Di DAVID MILIOZZI
A volte scopriamo che la battaglia è prima di tutto con noi stessi, con le nostre paure, con i draghi che ci tormentano, spesso impedendoci di realizzare i nostri sogni. Alberto Cespi ci suggerisce che il drago può essere combattuto e sconfitto con la lancia dell’arte, la stessa brandita dal cavaliere che ha dipinto in stile espressionista; una scultura e un acrilico che sembrano prefigurare l’incontro del nostro artista con una vera battaglia, quella di San Romano del 1432, di cui quest’anno ricorrono i cinquecento novant’anni.

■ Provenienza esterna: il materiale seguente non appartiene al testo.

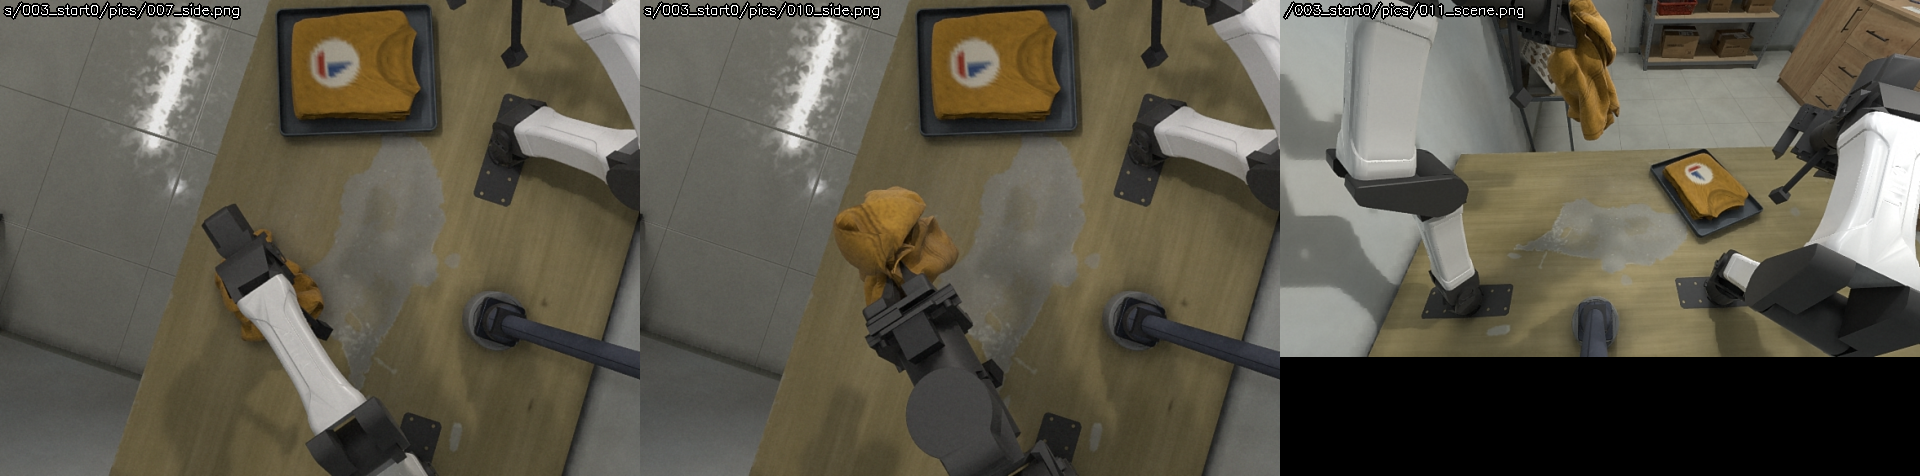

Un corpo a corpo con il meraviglioso Trittico di
cui fa parte la grande tavola che ritrae Niccolò da Tolentino alla
testa dei fiorentini, una tecnica mista di 186*316 centimetri,
conservata alla National Gallery di Londra, capolavoro della storia
dell’arte mondiale.
Alberto Cespi è artista e architetto per
formazione, abituato a progettare e vedere qualcosa che ancora non
esiste. Un artista figurativo e astratto allo stesso tempo, che tira
fuori forme riconoscibili e astrae nel senso etimologico del termine:
dal latino abstrahere, abs "via da" e trahĕre "trarre".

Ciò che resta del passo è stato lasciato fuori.